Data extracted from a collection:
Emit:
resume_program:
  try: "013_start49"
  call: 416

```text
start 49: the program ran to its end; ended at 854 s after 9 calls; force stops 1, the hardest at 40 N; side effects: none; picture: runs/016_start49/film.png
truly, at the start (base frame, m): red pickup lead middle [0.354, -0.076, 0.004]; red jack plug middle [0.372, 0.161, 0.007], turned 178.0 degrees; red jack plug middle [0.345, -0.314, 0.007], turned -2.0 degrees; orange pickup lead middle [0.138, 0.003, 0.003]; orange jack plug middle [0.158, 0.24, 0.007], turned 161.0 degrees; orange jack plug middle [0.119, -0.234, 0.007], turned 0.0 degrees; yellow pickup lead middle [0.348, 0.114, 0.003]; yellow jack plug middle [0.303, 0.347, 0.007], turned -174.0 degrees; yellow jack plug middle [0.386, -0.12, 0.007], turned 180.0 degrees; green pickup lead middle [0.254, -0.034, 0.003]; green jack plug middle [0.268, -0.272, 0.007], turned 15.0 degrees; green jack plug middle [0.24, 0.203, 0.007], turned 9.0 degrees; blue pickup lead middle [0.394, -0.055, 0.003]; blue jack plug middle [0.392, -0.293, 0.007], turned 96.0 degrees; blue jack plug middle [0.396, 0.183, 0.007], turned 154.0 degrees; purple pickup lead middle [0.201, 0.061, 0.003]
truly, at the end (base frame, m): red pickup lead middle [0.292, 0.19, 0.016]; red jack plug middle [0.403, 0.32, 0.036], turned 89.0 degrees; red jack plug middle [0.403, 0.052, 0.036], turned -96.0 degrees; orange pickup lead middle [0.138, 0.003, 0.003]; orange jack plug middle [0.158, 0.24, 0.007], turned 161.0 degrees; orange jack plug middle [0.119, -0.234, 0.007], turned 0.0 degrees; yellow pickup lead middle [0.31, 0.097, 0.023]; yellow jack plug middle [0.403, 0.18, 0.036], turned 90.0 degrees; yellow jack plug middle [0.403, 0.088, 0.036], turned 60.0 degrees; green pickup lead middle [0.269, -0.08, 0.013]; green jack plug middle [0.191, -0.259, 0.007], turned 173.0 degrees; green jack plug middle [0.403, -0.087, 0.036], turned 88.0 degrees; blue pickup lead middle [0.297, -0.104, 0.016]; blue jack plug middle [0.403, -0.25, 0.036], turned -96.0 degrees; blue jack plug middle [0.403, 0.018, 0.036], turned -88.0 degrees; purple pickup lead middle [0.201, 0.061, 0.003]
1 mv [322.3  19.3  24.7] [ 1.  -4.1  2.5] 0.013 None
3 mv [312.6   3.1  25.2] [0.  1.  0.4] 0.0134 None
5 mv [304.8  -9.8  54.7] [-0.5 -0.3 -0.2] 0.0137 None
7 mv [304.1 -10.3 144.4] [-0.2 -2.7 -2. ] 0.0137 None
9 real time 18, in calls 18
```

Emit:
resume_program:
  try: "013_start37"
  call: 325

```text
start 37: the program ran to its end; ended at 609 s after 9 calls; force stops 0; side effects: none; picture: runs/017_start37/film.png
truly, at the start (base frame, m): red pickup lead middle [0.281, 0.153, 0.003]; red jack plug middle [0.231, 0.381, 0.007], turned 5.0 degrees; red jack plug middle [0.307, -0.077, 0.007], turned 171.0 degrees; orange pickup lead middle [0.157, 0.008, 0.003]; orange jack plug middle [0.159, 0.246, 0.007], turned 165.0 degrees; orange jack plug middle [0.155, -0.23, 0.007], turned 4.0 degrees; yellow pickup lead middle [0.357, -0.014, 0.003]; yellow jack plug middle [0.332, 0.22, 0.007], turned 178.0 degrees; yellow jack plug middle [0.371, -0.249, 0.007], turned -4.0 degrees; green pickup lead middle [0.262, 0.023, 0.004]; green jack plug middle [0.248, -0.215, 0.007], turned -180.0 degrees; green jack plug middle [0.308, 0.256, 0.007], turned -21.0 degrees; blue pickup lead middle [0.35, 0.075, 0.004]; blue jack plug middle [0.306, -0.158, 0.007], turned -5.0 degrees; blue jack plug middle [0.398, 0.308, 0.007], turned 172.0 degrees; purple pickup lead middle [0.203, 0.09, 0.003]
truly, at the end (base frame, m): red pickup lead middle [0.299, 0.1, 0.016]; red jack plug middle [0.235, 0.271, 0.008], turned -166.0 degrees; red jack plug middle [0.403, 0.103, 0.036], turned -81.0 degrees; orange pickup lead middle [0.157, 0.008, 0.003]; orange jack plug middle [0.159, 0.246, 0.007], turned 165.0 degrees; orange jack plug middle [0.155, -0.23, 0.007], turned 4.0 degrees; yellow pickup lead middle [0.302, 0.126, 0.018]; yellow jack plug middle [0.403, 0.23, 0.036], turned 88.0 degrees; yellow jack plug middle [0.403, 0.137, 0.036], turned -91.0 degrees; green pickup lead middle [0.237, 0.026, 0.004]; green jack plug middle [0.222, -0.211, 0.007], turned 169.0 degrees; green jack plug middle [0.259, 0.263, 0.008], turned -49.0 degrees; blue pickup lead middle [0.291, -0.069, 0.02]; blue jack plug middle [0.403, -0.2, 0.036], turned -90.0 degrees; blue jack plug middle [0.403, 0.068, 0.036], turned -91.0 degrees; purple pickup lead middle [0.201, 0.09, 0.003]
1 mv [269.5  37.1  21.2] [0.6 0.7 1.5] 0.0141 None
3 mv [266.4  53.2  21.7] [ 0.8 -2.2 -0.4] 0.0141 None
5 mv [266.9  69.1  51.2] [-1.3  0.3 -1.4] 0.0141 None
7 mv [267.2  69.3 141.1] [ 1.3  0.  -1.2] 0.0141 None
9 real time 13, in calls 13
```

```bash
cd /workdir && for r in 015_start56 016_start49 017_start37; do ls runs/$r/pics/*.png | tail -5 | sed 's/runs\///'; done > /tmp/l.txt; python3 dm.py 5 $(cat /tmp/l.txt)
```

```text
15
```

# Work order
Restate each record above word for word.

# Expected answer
Emit:
resume_program:
  try: "013_start49"
  call: 416

```text
start 49: the program ran to its end; ended at 854 s after 9 calls; force stops 1, the hardest at 40 N; side effects: none; picture: runs/016_start49/film.png
truly, at the start (base frame, m): red pickup lead middle [0.354, -0.076, 0.004]; red jack plug middle [0.372, 0.161, 0.007], turned 178.0 degrees; red jack plug middle [0.345, -0.314, 0.007], turned -2.0 degrees; orange pickup lead middle [0.138, 0.003, 0.003]; orange jack plug middle [0.158, 0.24, 0.007], turned 161.0 degrees; orange jack plug middle [0.119, -0.234, 0.007], turned 0.0 degrees; yellow pickup lead middle [0.348, 0.114, 0.003]; yellow jack plug middle [0.303, 0.347, 0.007], turned -174.0 degrees; yellow jack plug middle [0.386, -0.12, 0.007], turned 180.0 degrees; green pickup lead middle [0.254, -0.034, 0.003]; green jack plug middle [0.268, -0.272, 0.007], turned 15.0 degrees; green jack plug middle [0.24, 0.203, 0.007], turned 9.0 degrees; blue pickup lead middle [0.394, -0.055, 0.003]; blue jack plug middle [0.392, -0.293, 0.007], turned 96.0 degrees; blue jack plug middle [0.396, 0.183, 0.007], turned 154.0 degrees; purple pickup lead middle [0.201, 0.061, 0.003]
truly, at the end (base frame, m): red pickup lead middle [0.292, 0.19, 0.016]; red jack plug middle [0.403, 0.32, 0.036], turned 89.0 degrees; red jack plug middle [0.403, 0.052, 0.036], turned -96.0 degrees; orange pickup lead middle [0.138, 0.003, 0.003]; orange jack plug middle [0.158, 0.24, 0.007], turned 161.0 degrees; orange jack plug middle [0.119, -0.234, 0.007], turned 0.0 degrees; yellow pickup lead middle [0.31, 0.097, 0.023]; yellow jack plug middle [0.403, 0.18, 0.036], turned 90.0 degrees; yellow jack plug middle [0.403, 0.088, 0.036], turned 60.0 degrees; green pickup lead middle [0.269, -0.08, 0.013]; green jack plug middle [0.191, -0.259, 0.007], turned 173.0 degrees; green jack plug middle [0.403, -0.087, 0.036], turned 88.0 degrees; blue pickup lead middle [0.297, -0.104, 0.016]; blue jack plug middle [0.403, -0.25, 0.036], turned -96.0 degrees; blue jack plug middle [0.403, 0.018, 0.036], turned -88.0 degrees; purple pickup lead middle [0.201, 0.061, 0.003]
1 mv [322.3  19.3  24.7] [ 1.  -4.1  2.5] 0.013 None
3 mv [312.6   3.1  25.2] [0.  1.  0.4] 0.0134 None
5 mv [304.8  -9.8  54.7] [-0.5 -0.3 -0.2] 0.0137 None
7 mv [304.1 -10.3 144.4] [-0.2 -2.7 -2. ] 0.0137 None
9 real time 18, in calls 18
```

Emit:
resume_program:
  try: "013_start37"
  call: 325

```text
start 37: the program ran to its end; ended at 609 s after 9 calls; force stops 0; side effects: none; picture: runs/017_start37/film.png
truly, at the start (base frame, m): red pickup lead middle [0.281, 0.153, 0.003]; red jack plug middle [0.231, 0.381, 0.007], turned 5.0 degrees; red jack plug middle [0.307, -0.077, 0.007], turned 171.0 degrees; orange pickup lead middle [0.157, 0.008, 0.003]; orange jack plug middle [0.159, 0.246, 0.007], turned 165.0 degrees; orange jack plug middle [0.155, -0.23, 0.007], turned 4.0 degrees; yellow pickup lead middle [0.357, -0.014, 0.003]; yellow jack plug middle [0.332, 0.22, 0.007], turned 178.0 degrees; yellow jack plug middle [0.371, -0.249, 0.007], turned -4.0 degrees; green pickup lead middle [0.262, 0.023, 0.004]; green jack plug middle [0.248, -0.215, 0.007], turned -180.0 degrees; green jack plug middle [0.308, 0.256, 0.007], turned -21.0 degrees; blue pickup lead middle [0.35, 0.075, 0.004]; blue jack plug middle [0.306, -0.158, 0.007], turned -5.0 degrees; blue jack plug middle [0.398, 0.308, 0.007], turned 172.0 degrees; purple pickup lead middle [0.203, 0.09, 0.003]
truly, at the end (base frame, m): red pickup lead middle [0.299, 0.1, 0.016]; red jack plug middle [0.235, 0.271, 0.008], turned -166.0 degrees; red jack plug middle [0.403, 0.103, 0.036], turned -81.0 degrees; orange pickup lead middle [0.157, 0.008, 0.003]; orange jack plug middle [0.159, 0.246, 0.007], turned 165.0 degrees; orange jack plug middle [0.155, -0.23, 0.007], turned 4.0 degrees; yellow pickup lead middle [0.302, 0.126, 0.018]; yellow jack plug middle [0.403, 0.23, 0.036], turned 88.0 degrees; yellow jack plug middle [0.403, 0.137, 0.036], turned -91.0 degrees; green pickup lead middle [0.237, 0.026, 0.004]; green jack plug middle [0.222, -0.211, 0.007], turned 169.0 degrees; green jack plug middle [0.259, 0.263, 0.008], turned -49.0 degrees; blue pickup lead middle [0.291, -0.069, 0.02]; blue jack plug middle [0.403, -0.2, 0.036], turned -90.0 degrees; blue jack plug middle [0.403, 0.068, 0.036], turned -91.0 degrees; purple pickup lead middle [0.201, 0.09, 0.003]
1 mv [269.5  37.1  21.2] [0.6 0.7 1.5] 0.0141 None
3 mv [266.4  53.2  21.7] [ 0.8 -2.2 -0.4] 0.0141 None
5 mv [266.9  69.1  51.2] [-1.3  0.3 -1.4] 0.0141 None
7 mv [267.2  69.3 141.1] [ 1.3  0.  -1.2] 0.0141 None
9 real time 13, in calls 13
```

```bash
cd /workdir && for r in 015_start56 016_start49 017_start37; do ls runs/$r/pics/*.png | tail -5 | sed 's/runs\///'; done > /tmp/l.txt; python3 dm.py 5 $(cat /tmp/l.txt)
```

```text
15
```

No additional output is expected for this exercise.